Ontario MPP
- In office 1886–1890
- Preceded by: New riding
- Succeeded by: Robert Paton
- Constituency: Simcoe Centre
- In office 1883–1886
- Preceded by: Thomas Long
- Succeeded by: Thomas Wylie
- Constituency: Simcoe West

Personal details
- Born: February 23, 1820 New York
- Died: May 13, 1897 (aged 77) St. Catharines, Ontario
- Party: Liberal
- Spouse: Jane Meade ​(m. 1844)​
- Occupation: Merchant

= Orson James Phelps =

Canadian politician (1820–1897)

Orson James Phelps (February 23, 1820 – May 13, 1897) was an Ontario merchant and political figure. He represented Simcoe West from 1883 to 1886 and Simcoe Centre from 1886 to 1890 in the Legislative Assembly of Ontario as a Liberal member.

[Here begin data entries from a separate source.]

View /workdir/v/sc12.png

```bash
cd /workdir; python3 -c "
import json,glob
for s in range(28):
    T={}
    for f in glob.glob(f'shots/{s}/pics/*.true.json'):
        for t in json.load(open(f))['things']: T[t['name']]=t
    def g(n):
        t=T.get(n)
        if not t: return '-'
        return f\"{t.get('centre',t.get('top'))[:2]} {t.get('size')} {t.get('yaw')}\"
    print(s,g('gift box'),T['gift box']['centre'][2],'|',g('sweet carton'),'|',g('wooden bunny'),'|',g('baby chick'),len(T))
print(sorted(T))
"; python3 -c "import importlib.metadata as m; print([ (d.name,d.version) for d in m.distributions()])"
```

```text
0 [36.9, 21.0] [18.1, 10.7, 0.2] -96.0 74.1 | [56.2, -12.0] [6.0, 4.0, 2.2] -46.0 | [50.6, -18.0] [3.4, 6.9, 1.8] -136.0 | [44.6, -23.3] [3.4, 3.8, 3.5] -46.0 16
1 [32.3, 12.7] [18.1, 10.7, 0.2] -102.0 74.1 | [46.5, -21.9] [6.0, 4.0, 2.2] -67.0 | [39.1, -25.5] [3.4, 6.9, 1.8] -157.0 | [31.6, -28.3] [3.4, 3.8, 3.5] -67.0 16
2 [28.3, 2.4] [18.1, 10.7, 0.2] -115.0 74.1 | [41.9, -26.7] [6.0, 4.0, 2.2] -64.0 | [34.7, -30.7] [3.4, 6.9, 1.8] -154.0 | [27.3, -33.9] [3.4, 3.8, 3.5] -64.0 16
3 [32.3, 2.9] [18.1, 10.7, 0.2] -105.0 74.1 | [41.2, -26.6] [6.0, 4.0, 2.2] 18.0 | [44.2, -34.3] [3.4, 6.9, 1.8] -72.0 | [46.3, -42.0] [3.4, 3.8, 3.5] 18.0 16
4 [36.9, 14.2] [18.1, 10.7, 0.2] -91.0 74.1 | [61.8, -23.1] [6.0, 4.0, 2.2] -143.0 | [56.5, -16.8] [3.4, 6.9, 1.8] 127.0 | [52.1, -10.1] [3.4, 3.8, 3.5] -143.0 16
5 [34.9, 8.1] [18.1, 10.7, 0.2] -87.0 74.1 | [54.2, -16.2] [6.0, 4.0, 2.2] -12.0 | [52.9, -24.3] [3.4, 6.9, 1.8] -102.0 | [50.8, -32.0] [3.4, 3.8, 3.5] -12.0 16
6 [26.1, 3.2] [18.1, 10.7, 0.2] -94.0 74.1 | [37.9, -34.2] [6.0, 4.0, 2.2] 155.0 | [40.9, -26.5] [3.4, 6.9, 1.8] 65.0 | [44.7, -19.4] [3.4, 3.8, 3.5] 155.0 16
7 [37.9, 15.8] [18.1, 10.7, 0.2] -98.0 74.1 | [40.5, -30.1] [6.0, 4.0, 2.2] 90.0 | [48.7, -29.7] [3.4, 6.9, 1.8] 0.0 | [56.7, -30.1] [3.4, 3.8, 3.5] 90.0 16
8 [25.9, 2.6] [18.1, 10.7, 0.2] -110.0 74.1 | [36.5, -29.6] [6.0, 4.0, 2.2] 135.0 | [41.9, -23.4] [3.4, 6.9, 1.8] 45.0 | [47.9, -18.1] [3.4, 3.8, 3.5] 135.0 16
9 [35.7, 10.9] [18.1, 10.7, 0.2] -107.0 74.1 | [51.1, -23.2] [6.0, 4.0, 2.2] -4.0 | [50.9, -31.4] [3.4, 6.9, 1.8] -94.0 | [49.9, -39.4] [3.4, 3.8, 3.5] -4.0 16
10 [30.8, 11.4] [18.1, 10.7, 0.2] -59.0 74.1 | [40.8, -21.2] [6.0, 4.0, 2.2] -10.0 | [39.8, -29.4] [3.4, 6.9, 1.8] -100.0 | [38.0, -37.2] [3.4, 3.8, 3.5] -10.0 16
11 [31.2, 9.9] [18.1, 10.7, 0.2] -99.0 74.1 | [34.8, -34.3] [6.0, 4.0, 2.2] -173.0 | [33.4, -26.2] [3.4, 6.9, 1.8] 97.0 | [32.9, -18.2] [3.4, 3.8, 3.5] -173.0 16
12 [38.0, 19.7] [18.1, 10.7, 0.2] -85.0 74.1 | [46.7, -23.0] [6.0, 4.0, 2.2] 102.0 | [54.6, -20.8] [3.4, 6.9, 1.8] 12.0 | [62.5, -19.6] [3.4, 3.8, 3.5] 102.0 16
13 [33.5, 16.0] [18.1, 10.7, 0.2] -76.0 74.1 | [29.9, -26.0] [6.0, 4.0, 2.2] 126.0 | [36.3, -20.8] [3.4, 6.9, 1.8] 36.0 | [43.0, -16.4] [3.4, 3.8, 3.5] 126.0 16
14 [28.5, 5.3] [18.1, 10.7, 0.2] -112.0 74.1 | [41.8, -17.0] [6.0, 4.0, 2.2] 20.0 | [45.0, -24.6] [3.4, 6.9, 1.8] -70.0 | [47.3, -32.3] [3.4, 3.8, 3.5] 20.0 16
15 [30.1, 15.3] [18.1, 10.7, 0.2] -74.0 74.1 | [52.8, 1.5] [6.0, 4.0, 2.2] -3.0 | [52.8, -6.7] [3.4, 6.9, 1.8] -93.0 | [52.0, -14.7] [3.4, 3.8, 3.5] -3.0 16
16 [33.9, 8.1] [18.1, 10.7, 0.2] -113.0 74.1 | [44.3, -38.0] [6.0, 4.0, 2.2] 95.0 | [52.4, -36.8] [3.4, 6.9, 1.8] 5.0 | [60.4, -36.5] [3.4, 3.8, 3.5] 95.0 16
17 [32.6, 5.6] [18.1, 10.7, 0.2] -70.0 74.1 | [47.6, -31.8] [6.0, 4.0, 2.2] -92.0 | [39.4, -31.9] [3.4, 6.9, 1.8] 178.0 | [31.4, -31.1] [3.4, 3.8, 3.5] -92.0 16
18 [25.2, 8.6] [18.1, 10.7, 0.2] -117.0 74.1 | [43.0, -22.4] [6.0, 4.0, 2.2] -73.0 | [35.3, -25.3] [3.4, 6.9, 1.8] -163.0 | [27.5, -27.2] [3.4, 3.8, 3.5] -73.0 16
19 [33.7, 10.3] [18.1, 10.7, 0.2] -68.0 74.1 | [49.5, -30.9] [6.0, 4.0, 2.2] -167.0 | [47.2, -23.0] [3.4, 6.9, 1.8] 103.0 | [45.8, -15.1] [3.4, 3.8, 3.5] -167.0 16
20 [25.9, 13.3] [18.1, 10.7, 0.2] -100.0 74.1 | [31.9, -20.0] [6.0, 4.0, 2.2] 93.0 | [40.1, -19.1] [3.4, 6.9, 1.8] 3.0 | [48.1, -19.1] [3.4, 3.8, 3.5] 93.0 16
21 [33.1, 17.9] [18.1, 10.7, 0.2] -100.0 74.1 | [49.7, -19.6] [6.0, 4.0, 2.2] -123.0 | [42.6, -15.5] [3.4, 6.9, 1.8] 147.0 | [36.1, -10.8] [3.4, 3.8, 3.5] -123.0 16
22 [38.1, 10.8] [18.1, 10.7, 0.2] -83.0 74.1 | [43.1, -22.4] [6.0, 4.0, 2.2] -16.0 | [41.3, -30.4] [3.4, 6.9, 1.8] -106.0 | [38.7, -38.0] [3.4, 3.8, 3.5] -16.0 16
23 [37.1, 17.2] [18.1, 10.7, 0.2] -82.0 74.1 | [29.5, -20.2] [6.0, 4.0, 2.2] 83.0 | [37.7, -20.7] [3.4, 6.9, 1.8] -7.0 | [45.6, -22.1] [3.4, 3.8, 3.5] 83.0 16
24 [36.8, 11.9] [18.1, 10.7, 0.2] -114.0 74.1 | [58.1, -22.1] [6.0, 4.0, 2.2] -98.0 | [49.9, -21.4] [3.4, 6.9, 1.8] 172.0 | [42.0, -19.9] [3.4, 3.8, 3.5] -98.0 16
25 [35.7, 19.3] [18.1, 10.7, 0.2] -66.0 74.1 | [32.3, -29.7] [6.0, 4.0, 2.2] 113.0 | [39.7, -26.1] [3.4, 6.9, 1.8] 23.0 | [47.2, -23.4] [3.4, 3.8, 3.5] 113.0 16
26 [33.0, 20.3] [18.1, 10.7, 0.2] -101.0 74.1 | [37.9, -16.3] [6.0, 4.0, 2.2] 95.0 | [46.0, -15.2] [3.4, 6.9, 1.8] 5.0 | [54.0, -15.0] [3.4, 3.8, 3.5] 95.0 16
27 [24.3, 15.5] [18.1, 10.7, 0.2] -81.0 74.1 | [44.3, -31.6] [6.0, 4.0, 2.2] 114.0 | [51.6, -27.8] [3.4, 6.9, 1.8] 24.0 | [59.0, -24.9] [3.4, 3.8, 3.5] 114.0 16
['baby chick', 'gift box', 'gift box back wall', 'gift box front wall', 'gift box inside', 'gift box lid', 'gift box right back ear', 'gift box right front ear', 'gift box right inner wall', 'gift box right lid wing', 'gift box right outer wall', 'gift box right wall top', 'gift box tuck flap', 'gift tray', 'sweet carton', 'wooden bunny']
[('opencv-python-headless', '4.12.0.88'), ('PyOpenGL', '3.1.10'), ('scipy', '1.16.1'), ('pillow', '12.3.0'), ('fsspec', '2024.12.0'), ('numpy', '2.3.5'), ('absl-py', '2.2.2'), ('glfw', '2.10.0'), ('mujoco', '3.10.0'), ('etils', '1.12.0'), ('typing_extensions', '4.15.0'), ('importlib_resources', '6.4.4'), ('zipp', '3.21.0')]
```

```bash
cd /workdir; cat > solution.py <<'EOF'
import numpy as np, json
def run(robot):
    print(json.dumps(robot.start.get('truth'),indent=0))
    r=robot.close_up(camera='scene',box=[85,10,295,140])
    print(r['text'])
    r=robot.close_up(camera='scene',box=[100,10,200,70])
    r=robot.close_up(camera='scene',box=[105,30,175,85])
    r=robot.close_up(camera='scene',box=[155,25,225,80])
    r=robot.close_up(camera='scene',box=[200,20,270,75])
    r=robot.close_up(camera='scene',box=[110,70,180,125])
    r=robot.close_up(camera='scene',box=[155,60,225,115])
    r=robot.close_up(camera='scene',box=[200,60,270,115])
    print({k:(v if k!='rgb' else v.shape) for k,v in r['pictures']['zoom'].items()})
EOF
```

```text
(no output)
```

He was born in New York state in 1820 and came to Grantham Township in Upper Canada with his family in 1833. In 1844, he married Jane Meade. Phelps served in the local militia during the Upper Canada Rebellion. From 1845 to 1852, he served as government inspector during the building of harbours at Port Dalhousie and Port Colborne. He was a lumber merchant and built a sawmill in Flos township in 1870; the community that developed nearby became known as Phelpston. Phelps served as reeve for Grant and Flos townships and was warden for Simcoe County in 1881. He ran unsuccessfully for the provincial seat in Simcoe West in 1879; he was elected in the general election of 1883. That election was declared invalid after an appeal but he was reelected in the subsequent by-election. In 1890, he was named sheriff for Simcoe County, serving until 1894. He died at St. Catharines in 1897.